Toch’ semblait soudain inquiet. Yvonig détourna le regard et haussa les épaules.

  « Certainement l’église du port.

  _ Non… Non… Le vent souffle de l’Ouest, on ne pourrait pas l’entendre d’ici. On aurait dit que cela venait… Directement des fonds marins… Tu connais l’histoire… On dit qu’il est parfois possible d’entendre les cloches de la ville d’Ys…

  _ Mais elle n’est qu’une légende…

  _ Je le sais bien mais ça fout les jetons ! Bref… Tu veux que je te récupère ce soir ?

  _ Non c’est gentil. Je vais longer le sentier côtier, on n’est pas bien loin du bourg. On se retrouve à l’auberge dans la soirée.

  _ Comme tu voudras ! A ce soir ! »

 Yvonig se sépara du pêcheur et s’engagea sur un sentier boueux sillonnant entre les bruyères et les ajoncs. La pluie avait cessé depuis leur départ du Yeun Elez mais le ciel restait chargé et menaçant. Le garçon pressa le pas car il souhaitait faire son repérage rapidement avant de pouvoir rejoindre le confort d’une auberge. Car c’est de cela qu’il s’agissait… Trouver, de jour, la voie qu’il devrait emprunter à la nuit tombée.

 Il se savait proche. La cloche en était la preuve. Il pesta en y repensant… Il n’avait pas songé une seule seconde que sa présence pourrait permettre à Toch’ d’entendre l’angelus. Il devrait être prudent à l’avenir…

 Il rejoignit le bord de mer par le sentier et déboucha sur les rochers où des monceaux d’écume venaient se fracasser. La mer était agitée. Trop agitée. Comment pourrait-il atteindre Ys avec ce va-et-vient continuel et violent ? Il ne restait plus qu’à espérer qu’avec la marée basse les eaux se calment un peu. En attendant il observa les roches avec attention. Il lui fallait trouver l’entrée, le commencement. Il parcourut plusieurs centaines de mètres de côte, faisant des aller-retours dans les rochers, faisant glisser ses doigts sur certaines pierres, avant de déceler un signe.
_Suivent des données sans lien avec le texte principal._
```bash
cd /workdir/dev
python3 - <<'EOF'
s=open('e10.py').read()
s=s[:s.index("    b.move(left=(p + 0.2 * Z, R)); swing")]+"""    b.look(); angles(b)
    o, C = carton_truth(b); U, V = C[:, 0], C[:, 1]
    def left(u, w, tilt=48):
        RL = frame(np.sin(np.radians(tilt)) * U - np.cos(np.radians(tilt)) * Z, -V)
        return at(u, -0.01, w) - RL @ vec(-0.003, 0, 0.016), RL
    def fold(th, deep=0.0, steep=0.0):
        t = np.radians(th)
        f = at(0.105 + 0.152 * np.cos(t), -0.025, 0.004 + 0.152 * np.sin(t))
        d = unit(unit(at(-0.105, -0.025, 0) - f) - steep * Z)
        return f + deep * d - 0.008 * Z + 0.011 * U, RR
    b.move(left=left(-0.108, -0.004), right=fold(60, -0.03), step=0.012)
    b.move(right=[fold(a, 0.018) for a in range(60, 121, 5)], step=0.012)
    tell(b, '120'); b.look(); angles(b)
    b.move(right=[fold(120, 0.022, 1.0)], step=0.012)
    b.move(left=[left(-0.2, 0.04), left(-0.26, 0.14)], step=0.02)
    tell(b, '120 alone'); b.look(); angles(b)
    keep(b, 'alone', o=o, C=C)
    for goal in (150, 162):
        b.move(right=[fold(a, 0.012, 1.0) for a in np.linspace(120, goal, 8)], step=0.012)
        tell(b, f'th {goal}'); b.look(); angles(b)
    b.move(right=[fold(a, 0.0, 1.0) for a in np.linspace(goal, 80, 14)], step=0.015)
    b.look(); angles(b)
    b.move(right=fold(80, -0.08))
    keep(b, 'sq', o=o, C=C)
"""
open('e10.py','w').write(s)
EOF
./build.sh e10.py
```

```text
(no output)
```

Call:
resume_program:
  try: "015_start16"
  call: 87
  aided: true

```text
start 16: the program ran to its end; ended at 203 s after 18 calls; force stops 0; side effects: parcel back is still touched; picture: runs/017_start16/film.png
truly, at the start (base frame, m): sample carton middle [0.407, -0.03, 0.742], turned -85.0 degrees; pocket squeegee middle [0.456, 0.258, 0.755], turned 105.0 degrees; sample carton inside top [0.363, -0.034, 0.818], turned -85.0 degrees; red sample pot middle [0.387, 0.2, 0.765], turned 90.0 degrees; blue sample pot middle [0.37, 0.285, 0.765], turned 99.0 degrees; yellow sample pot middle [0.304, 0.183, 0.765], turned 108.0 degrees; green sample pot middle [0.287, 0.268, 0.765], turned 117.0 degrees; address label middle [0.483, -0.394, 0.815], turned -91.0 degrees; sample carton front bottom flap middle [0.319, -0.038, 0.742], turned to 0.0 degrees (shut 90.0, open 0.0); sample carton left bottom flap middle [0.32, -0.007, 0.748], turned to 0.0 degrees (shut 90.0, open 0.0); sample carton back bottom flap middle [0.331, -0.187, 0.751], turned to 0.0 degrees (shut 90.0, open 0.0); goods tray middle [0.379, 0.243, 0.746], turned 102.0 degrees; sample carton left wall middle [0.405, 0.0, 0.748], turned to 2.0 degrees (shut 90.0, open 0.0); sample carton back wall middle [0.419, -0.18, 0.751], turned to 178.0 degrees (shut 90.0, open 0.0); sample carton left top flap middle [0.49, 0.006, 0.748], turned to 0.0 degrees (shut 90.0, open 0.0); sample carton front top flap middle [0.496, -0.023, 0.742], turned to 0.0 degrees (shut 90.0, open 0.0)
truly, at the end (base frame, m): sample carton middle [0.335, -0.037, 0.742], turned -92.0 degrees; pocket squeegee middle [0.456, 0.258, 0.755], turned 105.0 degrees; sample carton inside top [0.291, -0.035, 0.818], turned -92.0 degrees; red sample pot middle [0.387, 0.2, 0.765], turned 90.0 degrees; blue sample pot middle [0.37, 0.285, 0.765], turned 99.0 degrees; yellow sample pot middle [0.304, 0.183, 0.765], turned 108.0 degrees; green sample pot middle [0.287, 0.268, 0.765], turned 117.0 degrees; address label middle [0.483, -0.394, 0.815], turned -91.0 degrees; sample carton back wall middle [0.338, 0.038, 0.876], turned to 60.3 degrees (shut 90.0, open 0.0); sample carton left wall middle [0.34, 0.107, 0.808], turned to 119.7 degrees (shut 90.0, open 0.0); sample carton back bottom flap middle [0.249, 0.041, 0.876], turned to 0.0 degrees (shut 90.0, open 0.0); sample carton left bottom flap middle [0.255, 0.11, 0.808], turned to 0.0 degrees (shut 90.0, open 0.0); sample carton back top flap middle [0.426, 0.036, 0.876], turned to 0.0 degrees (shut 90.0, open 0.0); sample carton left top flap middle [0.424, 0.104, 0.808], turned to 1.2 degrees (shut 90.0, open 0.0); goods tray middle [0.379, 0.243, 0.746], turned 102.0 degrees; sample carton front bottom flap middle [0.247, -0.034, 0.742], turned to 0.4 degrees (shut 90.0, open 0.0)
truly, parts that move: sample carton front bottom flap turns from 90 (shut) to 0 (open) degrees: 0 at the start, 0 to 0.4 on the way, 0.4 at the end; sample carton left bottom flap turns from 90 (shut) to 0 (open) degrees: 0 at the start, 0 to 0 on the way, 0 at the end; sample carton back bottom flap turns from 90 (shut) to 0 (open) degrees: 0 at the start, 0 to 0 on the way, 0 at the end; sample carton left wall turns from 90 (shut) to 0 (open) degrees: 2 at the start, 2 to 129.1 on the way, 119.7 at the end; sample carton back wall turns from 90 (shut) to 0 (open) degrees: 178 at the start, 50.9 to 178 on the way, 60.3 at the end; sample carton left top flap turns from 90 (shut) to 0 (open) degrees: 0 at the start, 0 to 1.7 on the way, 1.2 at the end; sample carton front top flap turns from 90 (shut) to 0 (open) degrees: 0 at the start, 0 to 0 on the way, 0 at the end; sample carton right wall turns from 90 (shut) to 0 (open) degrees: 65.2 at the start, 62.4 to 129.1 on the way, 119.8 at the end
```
 Dans l’anfractuosité d’un roc ses doigts rencontrèrent une forme qui n’avait rien de naturel. La pierre avait été creusée, sculptée, polie. Il s’agenouilla pour regarder dans la fissure et y découvrit un personnage féminin stylisé. Deux yeux et un nez au-dessus de cercles concentriques ainsi que deux disques pour figurer la poitrine. Une représentation épurée de la Déesse-Mère. Il était au bon endroit. Il se tourna alors face à la mer, ferma les yeux et inspira profondément. Il resta ainsi quelques secondes, écoutant le roulis des vagues contre la côte, le vent soufflant dans les buissons de pruneliers, le cri de quelque goéland de passage…

 Lorsqu’il rouvrit les yeux, il n’eut aucun mal à repérer les marches grossièrement taillées à même la roche. Un escalier se dessinait… et plongeait directement dans les flots tumultueux. Yvonig soupira. Il lui faudrait, le soir venu, affronter le ressac, l’humidité et le froid afin de descendre, marche après marche, jusqu’à sa destination.

 Pour l’heure, il lui fallait surtout une journée de repos et un repas chaud. Il remonta donc jusqu’au sentier côtier, autrefois usité par les douaniers, et l’emprunta en direction du port.